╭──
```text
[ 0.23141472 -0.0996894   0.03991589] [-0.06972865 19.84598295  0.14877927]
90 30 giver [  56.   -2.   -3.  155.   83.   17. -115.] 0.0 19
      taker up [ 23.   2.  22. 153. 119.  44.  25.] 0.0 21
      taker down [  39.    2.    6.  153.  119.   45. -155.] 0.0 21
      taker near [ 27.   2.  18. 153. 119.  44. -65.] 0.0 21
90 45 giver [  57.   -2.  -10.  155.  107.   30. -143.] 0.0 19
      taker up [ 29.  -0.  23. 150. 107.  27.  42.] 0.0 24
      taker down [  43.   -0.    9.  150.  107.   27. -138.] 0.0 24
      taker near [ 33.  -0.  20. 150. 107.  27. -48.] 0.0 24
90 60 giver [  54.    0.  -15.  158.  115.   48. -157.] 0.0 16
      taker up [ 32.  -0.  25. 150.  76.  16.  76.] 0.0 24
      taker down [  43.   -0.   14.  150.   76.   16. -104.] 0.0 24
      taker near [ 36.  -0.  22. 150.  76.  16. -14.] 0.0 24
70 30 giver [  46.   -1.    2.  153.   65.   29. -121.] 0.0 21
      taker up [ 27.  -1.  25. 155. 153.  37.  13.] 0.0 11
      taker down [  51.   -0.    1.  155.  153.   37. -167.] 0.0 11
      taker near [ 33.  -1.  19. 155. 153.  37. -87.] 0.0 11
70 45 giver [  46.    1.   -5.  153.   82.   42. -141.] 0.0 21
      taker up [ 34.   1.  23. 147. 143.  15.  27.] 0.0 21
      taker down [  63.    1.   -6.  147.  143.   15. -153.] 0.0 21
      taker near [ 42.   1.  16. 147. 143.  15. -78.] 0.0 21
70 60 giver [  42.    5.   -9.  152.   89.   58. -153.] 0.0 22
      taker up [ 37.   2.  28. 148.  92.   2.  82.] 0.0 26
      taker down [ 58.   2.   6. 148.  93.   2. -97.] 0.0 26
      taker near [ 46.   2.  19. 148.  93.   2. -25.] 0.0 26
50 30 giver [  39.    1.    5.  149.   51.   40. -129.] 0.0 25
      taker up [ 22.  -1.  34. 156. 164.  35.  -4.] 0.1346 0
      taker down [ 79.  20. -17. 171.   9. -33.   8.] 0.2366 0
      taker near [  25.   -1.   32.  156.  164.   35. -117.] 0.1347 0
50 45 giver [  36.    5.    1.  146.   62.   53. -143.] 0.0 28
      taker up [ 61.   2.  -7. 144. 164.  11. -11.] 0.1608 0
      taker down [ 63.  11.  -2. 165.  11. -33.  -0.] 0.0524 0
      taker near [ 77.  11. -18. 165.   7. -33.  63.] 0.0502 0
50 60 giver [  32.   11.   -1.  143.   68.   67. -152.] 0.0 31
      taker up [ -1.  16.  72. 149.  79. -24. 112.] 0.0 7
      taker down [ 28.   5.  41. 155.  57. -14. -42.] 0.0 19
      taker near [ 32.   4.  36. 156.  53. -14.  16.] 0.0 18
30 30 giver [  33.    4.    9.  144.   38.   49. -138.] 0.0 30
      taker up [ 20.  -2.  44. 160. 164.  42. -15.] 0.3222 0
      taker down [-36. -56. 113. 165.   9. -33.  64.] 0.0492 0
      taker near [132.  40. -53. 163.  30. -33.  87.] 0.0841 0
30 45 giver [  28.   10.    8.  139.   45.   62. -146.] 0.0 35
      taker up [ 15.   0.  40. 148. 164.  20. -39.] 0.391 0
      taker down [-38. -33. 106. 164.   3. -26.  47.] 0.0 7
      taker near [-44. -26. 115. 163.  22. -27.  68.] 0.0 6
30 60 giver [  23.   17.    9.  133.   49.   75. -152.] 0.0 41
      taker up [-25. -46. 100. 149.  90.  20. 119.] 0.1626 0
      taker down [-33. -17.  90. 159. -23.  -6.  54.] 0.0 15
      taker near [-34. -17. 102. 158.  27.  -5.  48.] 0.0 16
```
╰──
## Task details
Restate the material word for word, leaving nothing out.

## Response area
```text
[ 0.23141472 -0.0996894   0.03991589] [-0.06972865 19.84598295  0.14877927]
90 30 giver [  56.   -2.   -3.  155.   83.   17. -115.] 0.0 19
      taker up [ 23.   2.  22. 153. 119.  44.  25.] 0.0 21
      taker down [  39.    2.    6.  153.  119.   45. -155.] 0.0 21
      taker near [ 27.   2.  18. 153. 119.  44. -65.] 0.0 21
90 45 giver [  57.   -2.  -10.  155.  107.   30. -143.] 0.0 19
      taker up [ 29.  -0.  23. 150. 107.  27.  42.] 0.0 24
      taker down [  43.   -0.    9.  150.  107.   27. -138.] 0.0 24
      taker near [ 33.  -0.  20. 150. 107.  27. -48.] 0.0 24
90 60 giver [  54.    0.  -15.  158.  115.   48. -157.] 0.0 16
      taker up [ 32.  -0.  25. 150.  76.  16.  76.] 0.0 24
      taker down [  43.   -0.   14.  150.   76.   16. -104.] 0.0 24
      taker near [ 36.  -0.  22. 150.  76.  16. -14.] 0.0 24
70 30 giver [  46.   -1.    2.  153.   65.   29. -121.] 0.0 21
      taker up [ 27.  -1.  25. 155. 153.  37.  13.] 0.0 11
      taker down [  51.   -0.    1.  155.  153.   37. -167.] 0.0 11
      taker near [ 33.  -1.  19. 155. 153.  37. -87.] 0.0 11
70 45 giver [  46.    1.   -5.  153.   82.   42. -141.] 0.0 21
      taker up [ 34.   1.  23. 147. 143.  15.  27.] 0.0 21
      taker down [  63.    1.   -6.  147.  143.   15. -153.] 0.0 21
      taker near [ 42.   1.  16. 147. 143.  15. -78.] 0.0 21
70 60 giver [  42.    5.   -9.  152.   89.   58. -153.] 0.0 22
      taker up [ 37.   2.  28. 148.  92.   2.  82.] 0.0 26
      taker down [ 58.   2.   6. 148.  93.   2. -97.] 0.0 26
      taker near [ 46.   2.  19. 148.  93.   2. -25.] 0.0 26
50 30 giver [  39.    1.    5.  149.   51.   40. -129.] 0.0 25
      taker up [ 22.  -1.  34. 156. 164.  35.  -4.] 0.1346 0
      taker down [ 79.  20. -17. 171.   9. -33.   8.] 0.2366 0
      taker near [  25.   -1.   32.  156.  164.   35. -117.] 0.1347 0
50 45 giver [  36.    5.    1.  146.   62.   53. -143.] 0.0 28
      taker up [ 61.   2.  -7. 144. 164.  11. -11.] 0.1608 0
      taker down [ 63.  11.  -2. 165.  11. -33.  -0.] 0.0524 0
      taker near [ 77.  11. -18. 165.   7. -33.  63.] 0.0502 0
50 60 giver [  32.   11.   -1.  143.   68.   67. -152.] 0.0 31
      taker up [ -1.  16.  72. 149.  79. -24. 112.] 0.0 7
      taker down [ 28.   5.  41. 155.  57. -14. -42.] 0.0 19
      taker near [ 32.   4.  36. 156.  53. -14.  16.] 0.0 18
30 30 giver [  33.    4.    9.  144.   38.   49. -138.] 0.0 30
      taker up [ 20.  -2.  44. 160. 164.  42. -15.] 0.3222 0
      taker down [-36. -56. 113. 165.   9. -33.  64.] 0.0492 0
      taker near [132.  40. -53. 163.  30. -33.  87.] 0.0841 0
30 45 giver [  28.   10.    8.  139.   45.   62. -146.] 0.0 35
      taker up [ 15.   0.  40. 148. 164.  20. -39.] 0.391 0
      taker down [-38. -33. 106. 164.   3. -26.  47.] 0.0 7
      taker near [-44. -26. 115. 163.  22. -27.  68.] 0.0 6
30 60 giver [  23.   17.    9.  133.   49.   75. -152.] 0.0 41
      taker up [-25. -46. 100. 149.  90.  20. 119.] 0.1626 0
      taker down [-33. -17.  90. 159. -23.  -6.  54.] 0.0 15
      taker near [-34. -17. 102. 158.  27.  -5.  48.] 0.0 16
```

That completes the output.